Si cantik menoleh, sedikit mengangkat kepalanya. Leher yang murni dan halus, serta tulang selangka yang terlihat samar-samar di bawah kerah putih, membuat hati Qin Feng bergetar tanpa sadar.

Liu Jianli memandangi sosok gula yang menyerupai wanita cantik, memegang pedang di tangannya, berdiri di atas awan. Secercah cahaya muncul di matanya, seolah mengingat masa lalu.

Lengan batu giok yang indah itu terulur, mengambil patung gula itu, dan bibir merahnya terbuka dengan ringan, "Terima kasih."

"Hmm." Qin Feng tidak berlama-lama. Setelah beberapa patah kata, dia mengucapkan selamat tinggal, karena dia masih harus pergi keluar bersama keluarganya untuk menonton pertunjukan.

Di paviliun tepi danau, Liu Jianli melihat sosok gula di tangannya, melamun. Setelah sekian lama, dia menjulurkan lidahnya dan menjilatnya dengan ringan. Rasanya manis, rasa yang belum pernah dia rasakan sebelumnya.

Di masa lalu, dia hanya fokus pada kultivasi dan ilmu pedang, bahkan setelah memasuki Sekte Pedang Segudang.

Baginya, kultivasi dan pedang adalah segalanya.

Jadi, ketika dia gagal menerobos dan menjadi lumpuh, sepertinya tidak ada apa pun di dunia ini yang menyentuh hatinya.

Tapi datang ke kota kecil terpencil ini, ke keluarga Qin, setelah bertemu dengannya…

Tampaknya, segalanya telah berubah.

Hati yang lama terdiam menimbulkan riak.

"Merindukan." Lan Ningshuang memasuki paviliun tepi danau dan berhenti ketika dia melihat patung gula di tangannya, mengetahui bahwa Tuan Muda baru saja berada di sini.

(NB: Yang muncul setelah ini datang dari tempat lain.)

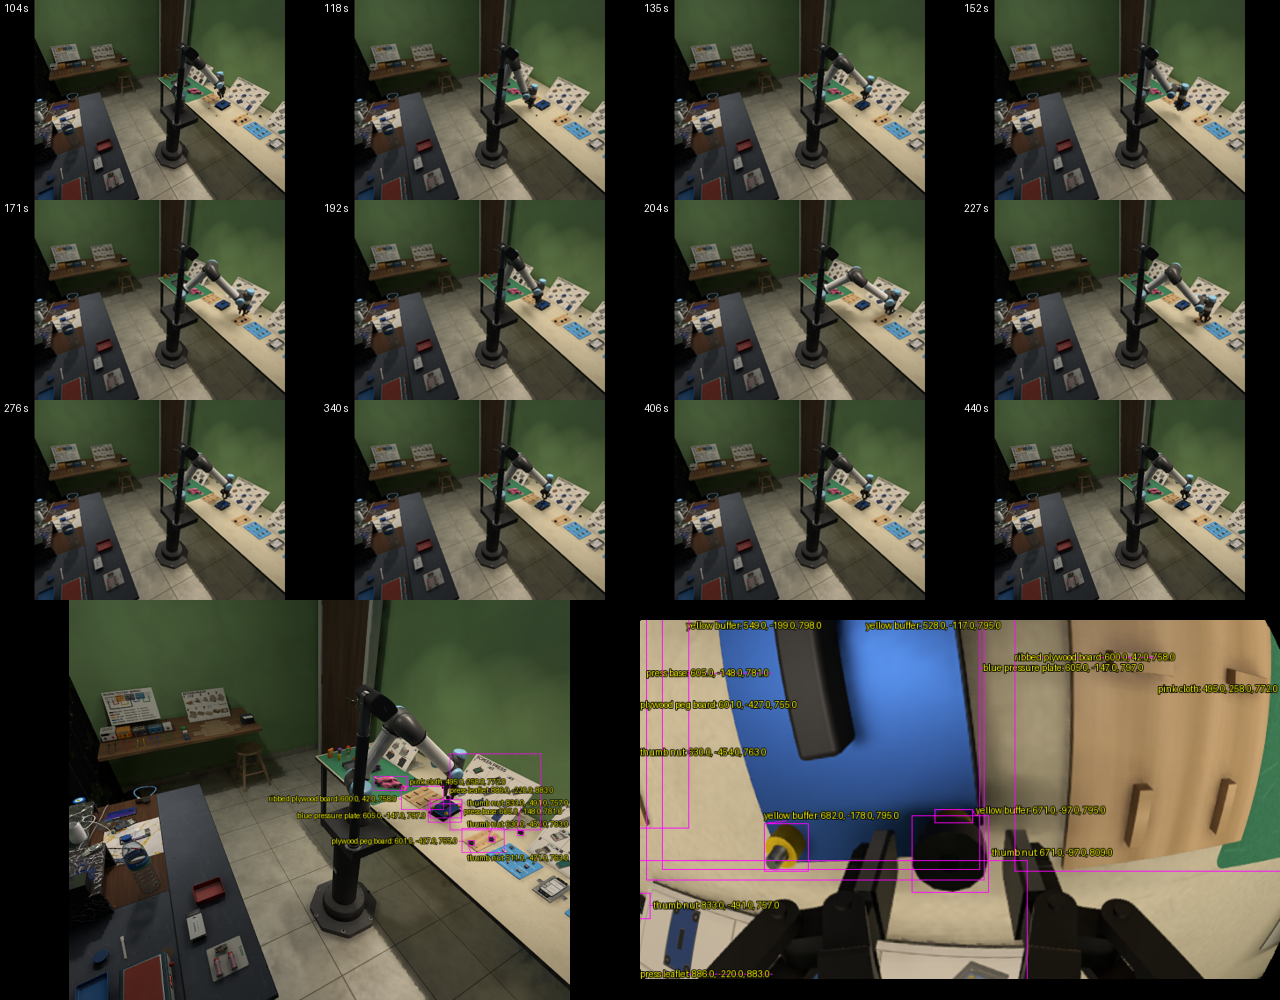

Melihat Liu Jianli dengan ringan menjilati patung gula itu, wajah Lan Ningshuang menunjukkan ekspresi penyesalan. Enak sekali, apakah memang harus dimakan?

Untungnya, setelah beberapa saat, Liu Jianli meletakkan angka gula itu.

"Kondensasi."

“Ada apa, Nona?”

“Bantu aku menyimpannya.”

"Oke." Lan Ningshuang memasukkan patung gula ke dalam liontin giok spasial, menunjukkan ekspresi gembira di wajahnya.

Dia memperhatikan bahwa Nona menjadi agak berbeda, dan itu semua berkat Tuan Muda.